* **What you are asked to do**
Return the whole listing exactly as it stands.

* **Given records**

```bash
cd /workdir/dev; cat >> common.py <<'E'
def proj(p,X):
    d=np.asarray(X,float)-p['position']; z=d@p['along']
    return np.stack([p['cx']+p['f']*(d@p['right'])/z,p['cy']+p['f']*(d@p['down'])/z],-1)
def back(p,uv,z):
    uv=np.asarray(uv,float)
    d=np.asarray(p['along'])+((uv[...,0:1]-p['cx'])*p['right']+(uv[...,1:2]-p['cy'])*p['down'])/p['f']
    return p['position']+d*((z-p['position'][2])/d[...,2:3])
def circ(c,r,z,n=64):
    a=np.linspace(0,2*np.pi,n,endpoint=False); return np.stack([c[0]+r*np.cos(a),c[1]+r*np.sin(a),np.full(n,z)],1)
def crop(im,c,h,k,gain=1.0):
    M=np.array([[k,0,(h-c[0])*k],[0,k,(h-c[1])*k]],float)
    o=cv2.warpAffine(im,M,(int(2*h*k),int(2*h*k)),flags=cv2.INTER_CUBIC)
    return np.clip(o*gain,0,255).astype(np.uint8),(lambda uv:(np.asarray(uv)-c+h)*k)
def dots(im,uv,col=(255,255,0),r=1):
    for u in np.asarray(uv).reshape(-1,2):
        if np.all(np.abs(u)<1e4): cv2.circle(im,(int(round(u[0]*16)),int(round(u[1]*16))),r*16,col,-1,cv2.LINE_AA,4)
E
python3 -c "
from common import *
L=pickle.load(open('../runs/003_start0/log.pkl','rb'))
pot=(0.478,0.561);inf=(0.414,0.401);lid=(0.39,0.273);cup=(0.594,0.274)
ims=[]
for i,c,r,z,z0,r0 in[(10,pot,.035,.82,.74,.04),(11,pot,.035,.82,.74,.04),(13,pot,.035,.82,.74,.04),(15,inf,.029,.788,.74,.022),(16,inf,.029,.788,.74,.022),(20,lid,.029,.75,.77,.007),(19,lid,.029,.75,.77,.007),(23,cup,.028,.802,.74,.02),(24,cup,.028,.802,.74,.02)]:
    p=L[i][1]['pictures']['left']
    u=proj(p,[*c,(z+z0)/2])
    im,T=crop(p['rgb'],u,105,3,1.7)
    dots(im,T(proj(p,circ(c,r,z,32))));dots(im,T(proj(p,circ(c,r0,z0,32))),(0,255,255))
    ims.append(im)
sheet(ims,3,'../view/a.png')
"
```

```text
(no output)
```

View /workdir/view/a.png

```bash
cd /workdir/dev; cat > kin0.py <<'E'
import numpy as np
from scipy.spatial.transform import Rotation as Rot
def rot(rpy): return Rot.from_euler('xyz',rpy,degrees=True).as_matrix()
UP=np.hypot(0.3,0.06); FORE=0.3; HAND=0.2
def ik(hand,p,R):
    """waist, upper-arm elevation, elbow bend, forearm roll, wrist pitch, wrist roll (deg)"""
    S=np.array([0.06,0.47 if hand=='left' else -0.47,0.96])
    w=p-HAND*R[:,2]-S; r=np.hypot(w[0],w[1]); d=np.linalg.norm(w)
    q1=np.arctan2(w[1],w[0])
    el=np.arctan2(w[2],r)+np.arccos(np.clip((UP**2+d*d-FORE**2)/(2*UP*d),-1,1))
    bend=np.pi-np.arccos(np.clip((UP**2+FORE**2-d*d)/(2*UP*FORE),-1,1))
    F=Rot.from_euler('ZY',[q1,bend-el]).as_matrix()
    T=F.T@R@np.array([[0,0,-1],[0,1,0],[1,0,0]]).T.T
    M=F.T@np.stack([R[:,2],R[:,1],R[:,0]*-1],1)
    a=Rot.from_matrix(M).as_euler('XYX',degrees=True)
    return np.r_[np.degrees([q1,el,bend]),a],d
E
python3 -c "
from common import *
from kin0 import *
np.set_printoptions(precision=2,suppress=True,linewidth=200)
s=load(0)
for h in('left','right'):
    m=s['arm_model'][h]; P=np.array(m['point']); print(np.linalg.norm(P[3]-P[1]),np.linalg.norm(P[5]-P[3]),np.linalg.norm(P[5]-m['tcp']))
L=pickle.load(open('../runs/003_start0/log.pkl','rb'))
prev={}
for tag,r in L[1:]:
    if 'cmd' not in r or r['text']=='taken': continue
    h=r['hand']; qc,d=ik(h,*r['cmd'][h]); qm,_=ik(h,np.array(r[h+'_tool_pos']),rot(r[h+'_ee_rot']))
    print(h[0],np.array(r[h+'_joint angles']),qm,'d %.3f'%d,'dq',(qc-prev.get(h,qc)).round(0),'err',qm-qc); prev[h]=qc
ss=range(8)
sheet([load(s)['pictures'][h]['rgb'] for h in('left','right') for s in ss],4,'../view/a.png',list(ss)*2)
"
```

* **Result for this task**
```bash
cd /workdir/dev; cat >> common.py <<'E'
def proj(p,X):
    d=np.asarray(X,float)-p['position']; z=d@p['along']
    return np.stack([p['cx']+p['f']*(d@p['right'])/z,p['cy']+p['f']*(d@p['down'])/z],-1)
def back(p,uv,z):
    uv=np.asarray(uv,float)
    d=np.asarray(p['along'])+((uv[...,0:1]-p['cx'])*p['right']+(uv[...,1:2]-p['cy'])*p['down'])/p['f']
    return p['position']+d*((z-p['position'][2])/d[...,2:3])
def circ(c,r,z,n=64):
    a=np.linspace(0,2*np.pi,n,endpoint=False); return np.stack([c[0]+r*np.cos(a),c[1]+r*np.sin(a),np.full(n,z)],1)
def crop(im,c,h,k,gain=1.0):
    M=np.array([[k,0,(h-c[0])*k],[0,k,(h-c[1])*k]],float)
    o=cv2.warpAffine(im,M,(int(2*h*k),int(2*h*k)),flags=cv2.INTER_CUBIC)
    return np.clip(o*gain,0,255).astype(np.uint8),(lambda uv:(np.asarray(uv)-c+h)*k)
def dots(im,uv,col=(255,255,0),r=1):
    for u in np.asarray(uv).reshape(-1,2):
        if np.all(np.abs(u)<1e4): cv2.circle(im,(int(round(u[0]*16)),int(round(u[1]*16))),r*16,col,-1,cv2.LINE_AA,4)
E
python3 -c "
from common import *
L=pickle.load(open('../runs/003_start0/log.pkl','rb'))
pot=(0.478,0.561);inf=(0.414,0.401);lid=(0.39,0.273);cup=(0.594,0.274)
ims=[]
for i,c,r,z,z0,r0 in[(10,pot,.035,.82,.74,.04),(11,pot,.035,.82,.74,.04),(13,pot,.035,.82,.74,.04),(15,inf,.029,.788,.74,.022),(16,inf,.029,.788,.74,.022),(20,lid,.029,.75,.77,.007),(19,lid,.029,.75,.77,.007),(23,cup,.028,.802,.74,.02),(24,cup,.028,.802,.74,.02)]:
    p=L[i][1]['pictures']['left']
    u=proj(p,[*c,(z+z0)/2])
    im,T=crop(p['rgb'],u,105,3,1.7)
    dots(im,T(proj(p,circ(c,r,z,32))));dots(im,T(proj(p,circ(c,r0,z0,32))),(0,255,255))
    ims.append(im)
sheet(ims,3,'../view/a.png')
"
```

```text
(no output)
```

View /workdir/view/a.png

```bash
cd /workdir/dev; cat > kin0.py <<'E'
import numpy as np
from scipy.spatial.transform import Rotation as Rot
def rot(rpy): return Rot.from_euler('xyz',rpy,degrees=True).as_matrix()
UP=np.hypot(0.3,0.06); FORE=0.3; HAND=0.2
def ik(hand,p,R):
    """waist, upper-arm elevation, elbow bend, forearm roll, wrist pitch, wrist roll (deg)"""
    S=np.array([0.06,0.47 if hand=='left' else -0.47,0.96])
    w=p-HAND*R[:,2]-S; r=np.hypot(w[0],w[1]); d=np.linalg.norm(w)
    q1=np.arctan2(w[1],w[0])
    el=np.arctan2(w[2],r)+np.arccos(np.clip((UP**2+d*d-FORE**2)/(2*UP*d),-1,1))
    bend=np.pi-np.arccos(np.clip((UP**2+FORE**2-d*d)/(2*UP*FORE),-1,1))
    F=Rot.from_euler('ZY',[q1,bend-el]).as_matrix()
    T=F.T@R@np.array([[0,0,-1],[0,1,0],[1,0,0]]).T.T
    M=F.T@np.stack([R[:,2],R[:,1],R[:,0]*-1],1)
    a=Rot.from_matrix(M).as_euler('XYX',degrees=True)
    return np.r_[np.degrees([q1,el,bend]),a],d
E
python3 -c "
from common import *
from kin0 import *
np.set_printoptions(precision=2,suppress=True,linewidth=200)
s=load(0)
for h in('left','right'):
    m=s['arm_model'][h]; P=np.array(m['point']); print(np.linalg.norm(P[3]-P[1]),np.linalg.norm(P[5]-P[3]),np.linalg.norm(P[5]-m['tcp']))
L=pickle.load(open('../runs/003_start0/log.pkl','rb'))
prev={}
for tag,r in L[1:]:
    if 'cmd' not in r or r['text']=='taken': continue
    h=r['hand']; qc,d=ik(h,*r['cmd'][h]); qm,_=ik(h,np.array(r[h+'_tool_pos']),rot(r[h+'_ee_rot']))
    print(h[0],np.array(r[h+'_joint angles']),qm,'d %.3f'%d,'dq',(qc-prev.get(h,qc)).round(0),'err',qm-qc); prev[h]=qc
ss=range(8)
sheet([load(s)['pictures'][h]['rgb'] for h in('left','right') for s in ss],4,'../view/a.png',list(ss)*2)
"
```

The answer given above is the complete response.